To profit from that trend, the Basque Country-based enterprise is set to introduce a new fat-free snack line, Dominguez reveals. The line will complement its existing dry-fruit and wheat-soy flower cookies and energy bars.


Bodybuilding loses its muscle


Despite Spain’s fitness and wellness craze, observers say that Danone body addicts are outnumbering body builders, hurting food-supplement sales in the category.


“Most people want a pretty and defined body rather than a voluminous one,” Weider’s Sanz points out. “The bodybuilding trend is gradually disappearing.”


To adapt, Weider is focusing more on launching new products for its fitness and wellness product lines and might curb launches for its bodybuilding division, Sanz adds.

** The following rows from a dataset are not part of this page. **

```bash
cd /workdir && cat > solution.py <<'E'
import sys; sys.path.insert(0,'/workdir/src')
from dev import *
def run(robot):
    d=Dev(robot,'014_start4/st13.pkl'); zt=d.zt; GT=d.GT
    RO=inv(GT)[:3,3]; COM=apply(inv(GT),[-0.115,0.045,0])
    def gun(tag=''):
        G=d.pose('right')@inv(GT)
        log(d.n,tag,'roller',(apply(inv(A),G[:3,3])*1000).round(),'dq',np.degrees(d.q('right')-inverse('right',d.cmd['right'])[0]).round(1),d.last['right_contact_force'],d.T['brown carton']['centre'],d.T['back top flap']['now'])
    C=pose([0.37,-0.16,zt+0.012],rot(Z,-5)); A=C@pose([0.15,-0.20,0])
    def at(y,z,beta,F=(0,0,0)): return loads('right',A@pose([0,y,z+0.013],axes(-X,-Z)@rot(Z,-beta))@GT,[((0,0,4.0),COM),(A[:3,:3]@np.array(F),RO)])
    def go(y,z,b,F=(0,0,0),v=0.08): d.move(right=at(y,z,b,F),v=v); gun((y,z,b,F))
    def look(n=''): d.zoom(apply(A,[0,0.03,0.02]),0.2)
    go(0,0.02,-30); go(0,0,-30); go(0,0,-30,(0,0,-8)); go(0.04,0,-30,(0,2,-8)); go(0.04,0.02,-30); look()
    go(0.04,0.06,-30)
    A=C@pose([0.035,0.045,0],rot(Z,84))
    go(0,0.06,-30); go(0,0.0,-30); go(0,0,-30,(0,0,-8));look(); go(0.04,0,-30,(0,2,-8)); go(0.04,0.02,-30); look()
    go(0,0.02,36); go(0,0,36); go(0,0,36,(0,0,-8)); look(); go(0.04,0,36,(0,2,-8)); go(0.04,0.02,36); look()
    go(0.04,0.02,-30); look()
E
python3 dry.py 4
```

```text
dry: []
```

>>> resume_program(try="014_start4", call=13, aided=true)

Cordavias, who also owns the Energym fitness club a short distance from her shop, says that bodybuilding supplement sales have fallen 10% this year. She attributes the decline to a maturing sector and the recent arrival of multi-ingredient products to the market, which are hurting purchases of concentrated products.


“You have these new pills and shakes that can include aminoacids, creatinine, glutamine, taurine, minerals and vitamins in one shot, whereas before people bought these products individually,” she explains. 


The products, made by suppliers such as Prolab, Quamtrax and HDT, are pricier but have won consumers’ favour, she says. As a result, the muscle building product checkout has thinned.


“One of these [concentrated] products can cost €40-50, whereas buying them separately can cost €50 for a burner and €25 for protein,” Cordavias points out.


Still, Adrian Gomez, who manages the nearby Viva El Musculo weightlifter’s food store, says that while sales are declining, they could still rise 5% a year compared to 10% for wellness products, which he also sells in the store. Both categories are still good business, he notes, adding that the company, which owns three other muscle shops in Madrid, is not ruling out opening more in the future.


Whatever happens to bodybuilding, one thing is for sure: Spaniards are becoming more image-conscious, and as gyms expand, nutritional food retailers should continue to benefit from growing business.